Serving Your Savory Pie and Creative Variations
This Wild Mushroom Pie with Parmesan Crust is substantial enough to be a standalone meal, making it an excellent centerpiece for any dinner table. However, it pairs beautifully with a simple side salad dressed with a light vinaigrette. The freshness and acidity of the salad cut through the richness of the pie, creating a perfectly balanced plate. For a heartier meal, a bowl of clear broth or a light tomato soup would also be an excellent accompaniment. Don’t be afraid to experiment with the filling either; a handful of fresh spinach, some caramelized leeks, or even a sprinkle of goat cheese could add delightful twists to this already fantastic recipe. Leftovers, if you’re lucky enough to have any, reheat wonderfully in the oven, bringing back that delightful flaky crust and warm, savory filling.

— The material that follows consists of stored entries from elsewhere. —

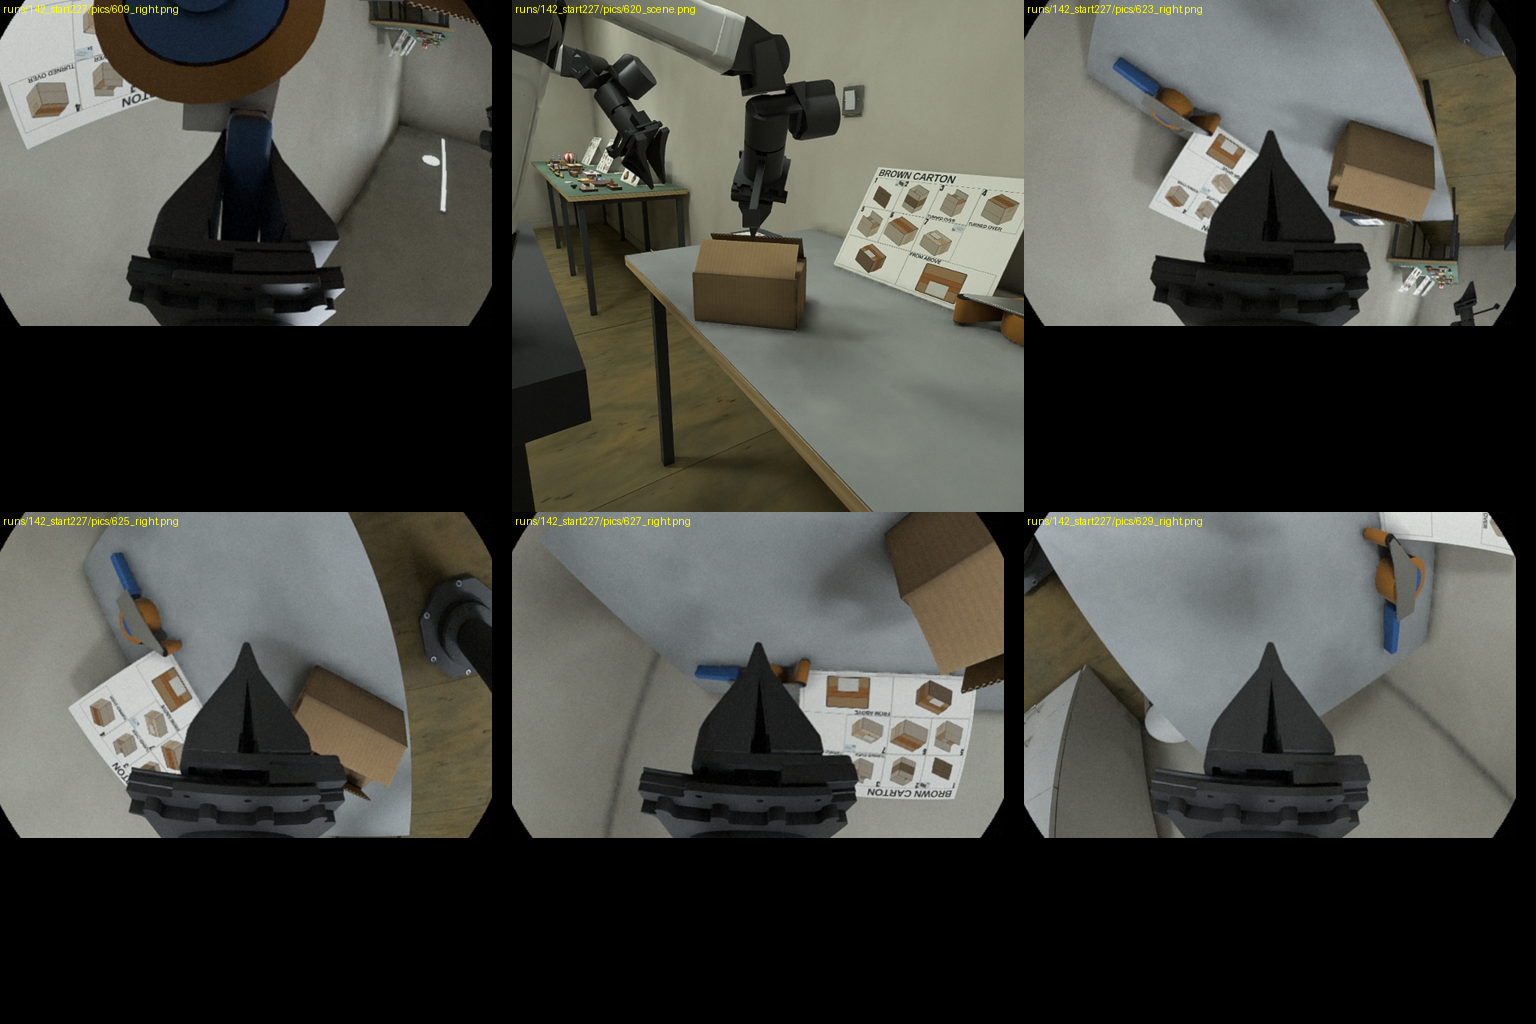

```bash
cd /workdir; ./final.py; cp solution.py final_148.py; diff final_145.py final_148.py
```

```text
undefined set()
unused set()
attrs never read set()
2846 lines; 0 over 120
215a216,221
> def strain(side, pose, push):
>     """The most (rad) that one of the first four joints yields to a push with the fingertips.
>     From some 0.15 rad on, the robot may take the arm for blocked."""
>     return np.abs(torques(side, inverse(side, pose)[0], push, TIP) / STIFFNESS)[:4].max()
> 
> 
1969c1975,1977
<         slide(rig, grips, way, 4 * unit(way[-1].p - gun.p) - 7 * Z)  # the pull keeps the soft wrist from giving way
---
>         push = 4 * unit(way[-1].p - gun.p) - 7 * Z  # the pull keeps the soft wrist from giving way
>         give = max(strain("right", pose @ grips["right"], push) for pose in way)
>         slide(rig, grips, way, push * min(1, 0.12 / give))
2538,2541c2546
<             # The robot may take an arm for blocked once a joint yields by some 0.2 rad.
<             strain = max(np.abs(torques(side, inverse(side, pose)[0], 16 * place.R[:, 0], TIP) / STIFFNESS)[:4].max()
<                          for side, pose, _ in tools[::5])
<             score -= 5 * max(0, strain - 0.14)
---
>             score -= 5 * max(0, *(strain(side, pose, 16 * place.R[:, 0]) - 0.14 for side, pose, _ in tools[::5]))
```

Why This Savory Pie Will Become a Family Favorite
From the moment the aroma of garlic, herbs, and simmering mushrooms fills your kitchen to the first decadent bite of this Wild Mushroom Pie, you’ll understand why it quickly became a dream recipe for me. It’s a testament to the fact that sometimes, veering off the sweet path leads to the most unexpectedly delicious destinations. This pie is more than just a recipe; it’s an experience, a celebration of savory flavors, and a comforting meal that will undoubtedly earn a permanent spot in your culinary repertoire. Whether you’re a seasoned baker or new to the world of savory pies, our detailed steps ensure a foolproof and delicious outcome. So, roll up your sleeves, embrace the savory, and prepare to be amazed by this utterly delicious creation. Enjoy the process of bringing this incredible pie to life!